Here are some things that can be done to make the first year or so of life more fun for everyone.
*Find a family center where parents go during the day. These places are usually packed with toys and other mothers and fathers to commiserate with and enjoy.
*Join a local library story hour. This is a great way to meet other mothers.
*Join another class for babies—swimming, yoga, music. Check out the YMCA or town recreation center. This will be another place to make friends.
*Have play dates with other moms—once you’ve found them—at least weekly! If you can’t find one, start one.
*Read up on baby development. Some books have great ideas for playing that can make it more fun for mom, and an active mind, like this mother obviously has, might enjoy the playing more knowing about what’s actually happening in the baby’s mind
*Hire a babysitter—maybe a young neighbor so it isn’t too expensive—and take an hour every day or so to read, walk, have ADULT time. Many mothers find if they spend some time away doing what they love and what feeds them, they appreciate the time with the baby much more.
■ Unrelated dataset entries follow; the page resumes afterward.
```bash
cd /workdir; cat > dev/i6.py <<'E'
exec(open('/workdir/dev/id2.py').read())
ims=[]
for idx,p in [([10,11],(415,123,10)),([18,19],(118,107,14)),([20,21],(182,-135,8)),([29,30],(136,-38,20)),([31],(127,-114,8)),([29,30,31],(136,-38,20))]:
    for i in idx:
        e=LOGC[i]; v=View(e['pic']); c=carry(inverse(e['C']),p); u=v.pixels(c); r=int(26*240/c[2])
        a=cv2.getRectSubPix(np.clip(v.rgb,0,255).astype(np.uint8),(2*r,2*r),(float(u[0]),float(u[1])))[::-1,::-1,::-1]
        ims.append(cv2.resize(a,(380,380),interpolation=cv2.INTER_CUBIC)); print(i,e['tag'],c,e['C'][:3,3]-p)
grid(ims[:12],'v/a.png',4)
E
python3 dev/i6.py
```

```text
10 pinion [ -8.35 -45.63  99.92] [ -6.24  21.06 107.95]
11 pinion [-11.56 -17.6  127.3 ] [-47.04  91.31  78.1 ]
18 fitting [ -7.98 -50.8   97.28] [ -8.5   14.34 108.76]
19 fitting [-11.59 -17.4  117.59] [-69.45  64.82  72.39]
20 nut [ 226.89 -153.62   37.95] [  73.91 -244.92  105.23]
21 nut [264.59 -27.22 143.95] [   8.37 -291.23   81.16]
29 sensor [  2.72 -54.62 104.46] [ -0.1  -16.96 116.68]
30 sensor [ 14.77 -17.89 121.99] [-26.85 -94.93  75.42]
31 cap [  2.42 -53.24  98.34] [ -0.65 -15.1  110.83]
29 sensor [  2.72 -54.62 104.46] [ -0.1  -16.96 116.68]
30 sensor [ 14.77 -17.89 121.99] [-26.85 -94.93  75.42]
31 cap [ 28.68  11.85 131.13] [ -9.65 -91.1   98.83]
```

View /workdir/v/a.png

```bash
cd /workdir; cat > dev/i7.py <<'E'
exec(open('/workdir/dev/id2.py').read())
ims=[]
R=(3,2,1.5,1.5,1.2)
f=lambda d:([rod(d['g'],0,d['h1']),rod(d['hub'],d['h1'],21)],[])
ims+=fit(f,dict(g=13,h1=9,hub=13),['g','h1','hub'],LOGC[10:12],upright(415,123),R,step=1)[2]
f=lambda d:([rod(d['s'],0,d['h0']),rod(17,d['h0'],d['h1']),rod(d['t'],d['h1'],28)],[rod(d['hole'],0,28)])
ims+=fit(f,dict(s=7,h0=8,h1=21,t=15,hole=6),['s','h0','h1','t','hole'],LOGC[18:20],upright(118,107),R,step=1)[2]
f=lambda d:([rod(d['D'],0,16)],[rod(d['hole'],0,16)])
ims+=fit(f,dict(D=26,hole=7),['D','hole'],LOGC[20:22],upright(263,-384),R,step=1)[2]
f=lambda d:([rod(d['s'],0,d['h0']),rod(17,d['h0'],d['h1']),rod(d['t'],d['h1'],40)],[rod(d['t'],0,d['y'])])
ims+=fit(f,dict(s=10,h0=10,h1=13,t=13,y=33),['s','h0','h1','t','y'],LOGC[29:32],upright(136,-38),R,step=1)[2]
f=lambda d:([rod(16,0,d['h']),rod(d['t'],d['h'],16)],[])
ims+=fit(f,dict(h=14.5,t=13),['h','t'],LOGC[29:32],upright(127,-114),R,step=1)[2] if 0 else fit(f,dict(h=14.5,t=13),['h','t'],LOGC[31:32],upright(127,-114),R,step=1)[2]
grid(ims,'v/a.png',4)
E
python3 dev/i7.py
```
*Know that it will pass, soon enough. She might find she enjoys being the mother of an active toddler or even of several children more than the mother of one young baby.
READ about how it is for other mothers so she doesn’t feel so isolated in her feelings. There are some great reads about being a new mother—funny, HONEST, and live-saving.
Most importantly, this mother is doing a wonderful job! She is an excellent mother. Not only is she doing hard, often dull work, in an isolated setting (no chatting at the water cooler for her), she is doing it despite the fact that it, as she wrote “bores me out of my mind.” It’s a myth that all mothers enjoy every stage of babyhood and have a great time. And it is long past time to shatter the myth. We can LOVE our babies and not love being with them—all the time, or some of the time. Some of us love it more of the time, some less, some find it harder than they thought, some easier.
This mother, and all who feel the same, ought to know that they are good mothers. Motherhood is much harder work than ever gets spoken about.
A mother of two
P.S. Did you have children, Abby? I am dismayed by your response. Motherhood is hard enough without having someone tell you that if you don’t find it fabulously fun you need Prozac!